Trump has little regard for congressional Republicans whom he views as part of the problem – the problem being not doing whatever he wants. In interviews this week, Trump admitted he was “disappointed” in the performance of Congress for failing to deliver him any legislation beyond repeals of Obama-era regulations. Trump admitted that devising a plan to replace the Affordable Care Act was much harder than he anticipated, but he still declared that he was “disappointed that it didn’t go a lot quicker. It is a very tough system.”

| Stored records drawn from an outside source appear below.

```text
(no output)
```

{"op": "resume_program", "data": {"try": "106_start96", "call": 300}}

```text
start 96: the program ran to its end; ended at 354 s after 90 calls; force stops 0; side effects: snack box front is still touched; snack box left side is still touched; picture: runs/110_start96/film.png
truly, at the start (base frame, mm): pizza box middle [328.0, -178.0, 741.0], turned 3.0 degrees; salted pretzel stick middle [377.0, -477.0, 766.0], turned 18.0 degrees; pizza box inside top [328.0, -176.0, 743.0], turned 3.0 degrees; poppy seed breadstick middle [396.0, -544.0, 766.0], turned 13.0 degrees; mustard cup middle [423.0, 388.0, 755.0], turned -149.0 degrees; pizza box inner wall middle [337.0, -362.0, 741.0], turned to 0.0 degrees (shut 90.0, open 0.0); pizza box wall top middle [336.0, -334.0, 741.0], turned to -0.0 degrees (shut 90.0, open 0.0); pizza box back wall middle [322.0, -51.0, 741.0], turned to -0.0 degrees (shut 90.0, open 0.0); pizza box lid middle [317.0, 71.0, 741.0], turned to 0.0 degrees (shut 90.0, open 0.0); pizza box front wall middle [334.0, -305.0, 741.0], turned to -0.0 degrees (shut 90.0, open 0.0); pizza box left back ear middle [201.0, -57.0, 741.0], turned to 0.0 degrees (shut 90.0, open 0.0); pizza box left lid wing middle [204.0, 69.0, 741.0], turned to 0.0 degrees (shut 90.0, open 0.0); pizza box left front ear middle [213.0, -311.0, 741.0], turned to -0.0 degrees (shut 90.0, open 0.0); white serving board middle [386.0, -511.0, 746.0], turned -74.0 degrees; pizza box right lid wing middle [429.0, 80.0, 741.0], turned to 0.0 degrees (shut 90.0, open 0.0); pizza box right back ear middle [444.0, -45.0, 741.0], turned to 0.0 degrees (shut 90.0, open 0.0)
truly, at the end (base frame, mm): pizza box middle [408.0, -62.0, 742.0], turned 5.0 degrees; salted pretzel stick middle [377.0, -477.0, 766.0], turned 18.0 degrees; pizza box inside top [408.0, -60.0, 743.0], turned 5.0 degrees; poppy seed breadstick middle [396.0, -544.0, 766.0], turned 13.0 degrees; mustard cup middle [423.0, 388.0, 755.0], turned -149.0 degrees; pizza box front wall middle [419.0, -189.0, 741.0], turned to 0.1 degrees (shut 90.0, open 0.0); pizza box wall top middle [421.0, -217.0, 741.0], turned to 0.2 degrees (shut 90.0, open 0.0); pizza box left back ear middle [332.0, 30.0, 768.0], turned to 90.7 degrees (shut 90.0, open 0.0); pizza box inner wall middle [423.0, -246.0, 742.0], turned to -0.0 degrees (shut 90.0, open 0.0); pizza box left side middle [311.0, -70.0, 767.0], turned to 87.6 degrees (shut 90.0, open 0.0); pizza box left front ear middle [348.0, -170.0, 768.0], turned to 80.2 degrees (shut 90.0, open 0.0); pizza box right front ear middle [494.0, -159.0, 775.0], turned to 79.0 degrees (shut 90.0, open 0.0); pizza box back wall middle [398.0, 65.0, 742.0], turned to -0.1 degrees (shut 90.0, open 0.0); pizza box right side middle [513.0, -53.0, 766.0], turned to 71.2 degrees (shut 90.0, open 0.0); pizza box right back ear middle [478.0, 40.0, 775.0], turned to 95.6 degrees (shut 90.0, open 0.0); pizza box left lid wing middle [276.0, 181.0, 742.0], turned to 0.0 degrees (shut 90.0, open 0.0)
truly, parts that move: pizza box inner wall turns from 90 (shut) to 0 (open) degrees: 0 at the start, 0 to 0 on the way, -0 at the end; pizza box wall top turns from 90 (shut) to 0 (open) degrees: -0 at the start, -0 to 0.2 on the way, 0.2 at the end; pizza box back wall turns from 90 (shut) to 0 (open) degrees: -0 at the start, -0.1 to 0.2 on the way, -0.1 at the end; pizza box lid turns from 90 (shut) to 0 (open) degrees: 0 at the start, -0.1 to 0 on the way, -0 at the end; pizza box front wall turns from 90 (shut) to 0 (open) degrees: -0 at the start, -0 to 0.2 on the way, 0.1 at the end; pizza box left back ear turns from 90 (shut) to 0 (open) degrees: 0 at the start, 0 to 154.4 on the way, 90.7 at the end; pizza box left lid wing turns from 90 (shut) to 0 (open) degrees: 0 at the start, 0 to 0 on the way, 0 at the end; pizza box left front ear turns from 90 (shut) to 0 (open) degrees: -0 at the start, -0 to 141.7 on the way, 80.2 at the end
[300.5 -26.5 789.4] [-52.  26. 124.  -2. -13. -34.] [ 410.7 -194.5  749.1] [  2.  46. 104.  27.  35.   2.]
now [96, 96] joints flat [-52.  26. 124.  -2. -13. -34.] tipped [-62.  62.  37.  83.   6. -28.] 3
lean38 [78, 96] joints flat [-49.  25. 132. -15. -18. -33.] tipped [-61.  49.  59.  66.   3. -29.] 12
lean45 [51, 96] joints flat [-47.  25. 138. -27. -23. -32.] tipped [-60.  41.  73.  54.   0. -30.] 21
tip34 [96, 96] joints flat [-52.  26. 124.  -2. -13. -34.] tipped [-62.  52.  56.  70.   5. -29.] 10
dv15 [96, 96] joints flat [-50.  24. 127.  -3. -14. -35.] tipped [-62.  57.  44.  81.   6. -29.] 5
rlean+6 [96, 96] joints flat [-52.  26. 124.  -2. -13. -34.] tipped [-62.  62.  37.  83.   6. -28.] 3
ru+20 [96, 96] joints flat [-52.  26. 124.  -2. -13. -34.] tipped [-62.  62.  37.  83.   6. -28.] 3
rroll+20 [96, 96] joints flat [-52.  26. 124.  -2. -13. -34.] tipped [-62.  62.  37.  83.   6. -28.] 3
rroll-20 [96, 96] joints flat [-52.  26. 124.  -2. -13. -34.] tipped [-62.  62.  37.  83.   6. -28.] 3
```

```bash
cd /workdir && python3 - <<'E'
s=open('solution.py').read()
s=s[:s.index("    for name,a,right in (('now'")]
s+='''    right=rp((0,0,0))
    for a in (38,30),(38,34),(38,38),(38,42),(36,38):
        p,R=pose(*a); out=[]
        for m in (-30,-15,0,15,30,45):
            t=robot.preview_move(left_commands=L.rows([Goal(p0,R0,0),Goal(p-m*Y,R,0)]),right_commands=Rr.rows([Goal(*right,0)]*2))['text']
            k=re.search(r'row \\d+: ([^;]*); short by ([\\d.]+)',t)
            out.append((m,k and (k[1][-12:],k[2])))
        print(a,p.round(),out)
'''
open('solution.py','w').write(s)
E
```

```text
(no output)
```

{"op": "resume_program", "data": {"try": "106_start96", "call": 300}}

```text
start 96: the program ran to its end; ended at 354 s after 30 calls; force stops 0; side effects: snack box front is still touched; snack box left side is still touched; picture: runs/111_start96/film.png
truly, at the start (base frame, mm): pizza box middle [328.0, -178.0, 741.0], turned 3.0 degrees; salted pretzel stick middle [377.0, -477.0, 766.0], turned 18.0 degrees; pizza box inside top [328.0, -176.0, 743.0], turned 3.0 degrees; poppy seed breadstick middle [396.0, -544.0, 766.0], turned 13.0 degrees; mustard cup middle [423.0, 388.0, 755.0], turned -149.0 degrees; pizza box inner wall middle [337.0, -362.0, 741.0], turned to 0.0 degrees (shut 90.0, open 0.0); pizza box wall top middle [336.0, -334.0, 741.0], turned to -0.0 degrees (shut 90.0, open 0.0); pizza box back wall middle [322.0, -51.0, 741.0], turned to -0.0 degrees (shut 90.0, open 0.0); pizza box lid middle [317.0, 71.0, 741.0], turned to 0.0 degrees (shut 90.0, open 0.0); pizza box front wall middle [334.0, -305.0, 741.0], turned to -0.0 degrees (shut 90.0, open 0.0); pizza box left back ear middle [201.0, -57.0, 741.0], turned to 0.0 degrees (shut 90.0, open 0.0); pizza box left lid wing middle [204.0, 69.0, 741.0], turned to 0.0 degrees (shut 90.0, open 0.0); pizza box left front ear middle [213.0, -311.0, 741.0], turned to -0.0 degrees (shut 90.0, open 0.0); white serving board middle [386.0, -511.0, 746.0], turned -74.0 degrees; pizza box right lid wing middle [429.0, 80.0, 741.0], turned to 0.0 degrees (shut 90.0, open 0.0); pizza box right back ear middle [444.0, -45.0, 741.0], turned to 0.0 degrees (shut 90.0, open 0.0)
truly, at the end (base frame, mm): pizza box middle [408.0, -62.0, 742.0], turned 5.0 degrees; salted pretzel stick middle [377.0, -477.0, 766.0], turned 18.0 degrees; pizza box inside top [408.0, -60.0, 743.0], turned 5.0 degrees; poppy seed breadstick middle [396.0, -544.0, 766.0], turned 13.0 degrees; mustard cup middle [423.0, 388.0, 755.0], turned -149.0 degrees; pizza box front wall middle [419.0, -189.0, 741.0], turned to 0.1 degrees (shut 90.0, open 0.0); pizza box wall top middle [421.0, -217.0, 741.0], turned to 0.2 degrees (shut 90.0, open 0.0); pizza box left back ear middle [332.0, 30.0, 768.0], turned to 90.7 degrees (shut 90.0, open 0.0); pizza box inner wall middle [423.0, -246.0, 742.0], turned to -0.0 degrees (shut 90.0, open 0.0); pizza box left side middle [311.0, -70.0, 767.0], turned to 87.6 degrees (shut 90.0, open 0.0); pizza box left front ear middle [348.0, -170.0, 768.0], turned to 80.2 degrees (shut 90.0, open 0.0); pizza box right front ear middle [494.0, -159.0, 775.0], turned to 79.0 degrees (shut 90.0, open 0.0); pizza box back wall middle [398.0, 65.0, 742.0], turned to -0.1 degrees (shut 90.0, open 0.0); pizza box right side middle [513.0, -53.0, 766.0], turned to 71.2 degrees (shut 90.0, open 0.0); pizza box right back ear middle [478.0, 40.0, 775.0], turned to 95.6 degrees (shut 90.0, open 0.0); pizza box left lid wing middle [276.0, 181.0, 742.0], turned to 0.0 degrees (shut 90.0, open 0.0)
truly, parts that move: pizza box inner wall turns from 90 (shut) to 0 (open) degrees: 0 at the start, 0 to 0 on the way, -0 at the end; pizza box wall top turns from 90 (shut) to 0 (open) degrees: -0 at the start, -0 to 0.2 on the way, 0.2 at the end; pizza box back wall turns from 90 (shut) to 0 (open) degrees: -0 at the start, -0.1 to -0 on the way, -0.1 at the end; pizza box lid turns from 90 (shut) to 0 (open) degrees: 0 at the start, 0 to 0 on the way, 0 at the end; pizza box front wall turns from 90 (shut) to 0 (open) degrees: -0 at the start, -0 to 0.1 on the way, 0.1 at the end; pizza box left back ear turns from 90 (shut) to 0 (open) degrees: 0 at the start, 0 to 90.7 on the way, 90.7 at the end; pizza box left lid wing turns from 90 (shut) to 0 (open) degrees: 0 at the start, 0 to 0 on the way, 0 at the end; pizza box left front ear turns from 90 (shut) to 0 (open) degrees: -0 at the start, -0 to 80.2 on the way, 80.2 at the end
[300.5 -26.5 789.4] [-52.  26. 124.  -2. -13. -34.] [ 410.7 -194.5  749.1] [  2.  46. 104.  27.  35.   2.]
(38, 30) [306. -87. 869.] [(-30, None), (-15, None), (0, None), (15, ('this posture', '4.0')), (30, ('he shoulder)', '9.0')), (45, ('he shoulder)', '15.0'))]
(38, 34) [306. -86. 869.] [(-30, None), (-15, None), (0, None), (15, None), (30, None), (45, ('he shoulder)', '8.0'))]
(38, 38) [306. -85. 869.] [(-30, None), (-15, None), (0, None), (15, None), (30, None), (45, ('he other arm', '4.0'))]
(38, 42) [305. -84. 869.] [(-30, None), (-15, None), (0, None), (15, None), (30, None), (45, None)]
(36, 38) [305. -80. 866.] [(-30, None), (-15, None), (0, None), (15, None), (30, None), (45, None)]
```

Despite the mis-steps and failures — the allegations of nepotism for placing his preening daughter and unqualified son-in-law in positions for which they lack any qualification whatsoever, the chaos in his White House staff, the investigations into possible inappropriate contact with Russians who were undermining the 2016 election, the juvenile tweets that he substitutes for thoughtful dialogue, the schoolyard taunts of Democrats and the gratuitous insults of international allies – despite all this manufactured chaos, Trump glides on, surrounded by sycophants, supported by 93% of his voters, and unfettered by the norms of presidential behavior.

And he thinks he is doing well. “No administration has accomplished more in the first 90 days,” he fatuously insisted in Wisconsin, one of the states that gave him his stunning victory. He reiterated the point this weekend, demonstrating not only his exaggerated sense of his own significance but also his abysmal knowledge of American history. “I truly believe that the first 100 days of my administration has been just about the most successful in our country’s history,” Trump declared. “Our country is going up, and it’s going up fast.” I presume that “going up fast” is a Trumpian translation of “winning big.” It is difficult to tell whom Trump thinks might actually believe such nonsense, other than acolytes like press secretary Sean Spicer who observed, “When you look at the totality of what we’ve accomplished on job creation, on immigration, on trade, it is unbelievable what he has been able to do.”

He’s certainly right about that.

Now, some may argue it is unfair to judge Trump too harshly for his anemic 100-day performance, an artificial and admittedly brief tenure. Of course, Trump himself made many extravagant pledges about what he would accomplish in the first 100 days, so it isn’t really too unfair. But I can’t help but compare his stunning non-productivity with the burst of legislative success registered in 2007 when Democrats regained control of Congress, not in the first 100 days, but the first 100 legislative hours.

Nancy Pelosi, Harry Reid and congressional Democrats pushed Congress to adopt an agenda they had named “A New Direction for America,” also known as the “6 for ‘06” agenda. The short list of initiatives was winnowed from dozens of suggestions based on several criteria: an ability to unify Democrats, a broad bipartisan appeal, and, importantly, the fact that only the Republican majority’s refusal to allow these consensus policies an up or down vote had prevented their enactment. Pelosi and Reid won approval for many of their initiatives and George Bush signed them into law, including a major energy conservation law, a minimum wage increase, and a toughening of lobbying laws.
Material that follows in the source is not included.